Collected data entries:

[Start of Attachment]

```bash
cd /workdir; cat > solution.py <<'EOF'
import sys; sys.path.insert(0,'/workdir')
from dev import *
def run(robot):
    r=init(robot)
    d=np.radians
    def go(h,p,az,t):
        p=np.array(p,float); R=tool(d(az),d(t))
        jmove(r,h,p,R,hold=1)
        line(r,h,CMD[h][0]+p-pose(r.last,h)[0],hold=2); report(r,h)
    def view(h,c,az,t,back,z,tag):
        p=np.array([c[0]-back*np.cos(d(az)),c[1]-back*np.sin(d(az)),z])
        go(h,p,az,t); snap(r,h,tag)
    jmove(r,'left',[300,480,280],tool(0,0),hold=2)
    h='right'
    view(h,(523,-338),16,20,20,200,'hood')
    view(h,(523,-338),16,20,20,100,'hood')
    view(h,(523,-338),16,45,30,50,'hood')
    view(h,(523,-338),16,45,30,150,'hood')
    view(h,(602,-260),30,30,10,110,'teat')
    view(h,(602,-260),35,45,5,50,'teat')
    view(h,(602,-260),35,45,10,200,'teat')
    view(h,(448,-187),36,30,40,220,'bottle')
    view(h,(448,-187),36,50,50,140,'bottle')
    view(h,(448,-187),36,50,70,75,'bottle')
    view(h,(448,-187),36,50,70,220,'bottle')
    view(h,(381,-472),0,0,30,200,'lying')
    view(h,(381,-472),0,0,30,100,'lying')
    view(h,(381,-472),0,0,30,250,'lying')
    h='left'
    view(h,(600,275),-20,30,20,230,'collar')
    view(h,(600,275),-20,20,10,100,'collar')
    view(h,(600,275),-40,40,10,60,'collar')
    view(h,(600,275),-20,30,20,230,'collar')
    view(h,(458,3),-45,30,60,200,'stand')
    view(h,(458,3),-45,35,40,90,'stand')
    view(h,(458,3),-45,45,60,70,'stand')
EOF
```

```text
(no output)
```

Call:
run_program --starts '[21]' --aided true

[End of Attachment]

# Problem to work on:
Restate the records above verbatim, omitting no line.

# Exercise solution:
```bash
cd /workdir; cat > solution.py <<'EOF'
import sys; sys.path.insert(0,'/workdir')
from dev import *
def run(robot):
    r=init(robot)
    d=np.radians
    def go(h,p,az,t):
        p=np.array(p,float); R=tool(d(az),d(t))
        jmove(r,h,p,R,hold=1)
        line(r,h,CMD[h][0]+p-pose(r.last,h)[0],hold=2); report(r,h)
    def view(h,c,az,t,back,z,tag):
        p=np.array([c[0]-back*np.cos(d(az)),c[1]-back*np.sin(d(az)),z])
        go(h,p,az,t); snap(r,h,tag)
    jmove(r,'left',[300,480,280],tool(0,0),hold=2)
    h='right'
    view(h,(523,-338),16,20,20,200,'hood')
    view(h,(523,-338),16,20,20,100,'hood')
    view(h,(523,-338),16,45,30,50,'hood')
    view(h,(523,-338),16,45,30,150,'hood')
    view(h,(602,-260),30,30,10,110,'teat')
    view(h,(602,-260),35,45,5,50,'teat')
    view(h,(602,-260),35,45,10,200,'teat')
    view(h,(448,-187),36,30,40,220,'bottle')
    view(h,(448,-187),36,50,50,140,'bottle')
    view(h,(448,-187),36,50,70,75,'bottle')
    view(h,(448,-187),36,50,70,220,'bottle')
    view(h,(381,-472),0,0,30,200,'lying')
    view(h,(381,-472),0,0,30,100,'lying')
    view(h,(381,-472),0,0,30,250,'lying')
    h='left'
    view(h,(600,275),-20,30,20,230,'collar')
    view(h,(600,275),-20,20,10,100,'collar')
    view(h,(600,275),-40,40,10,60,'collar')
    view(h,(600,275),-20,30,20,230,'collar')
    view(h,(458,3),-45,30,60,200,'stand')
    view(h,(458,3),-45,35,40,90,'stand')
    view(h,(458,3),-45,45,60,70,'stand')
EOF
```

```text
(no output)
```

Call:
run_program --starts '[21]' --aided true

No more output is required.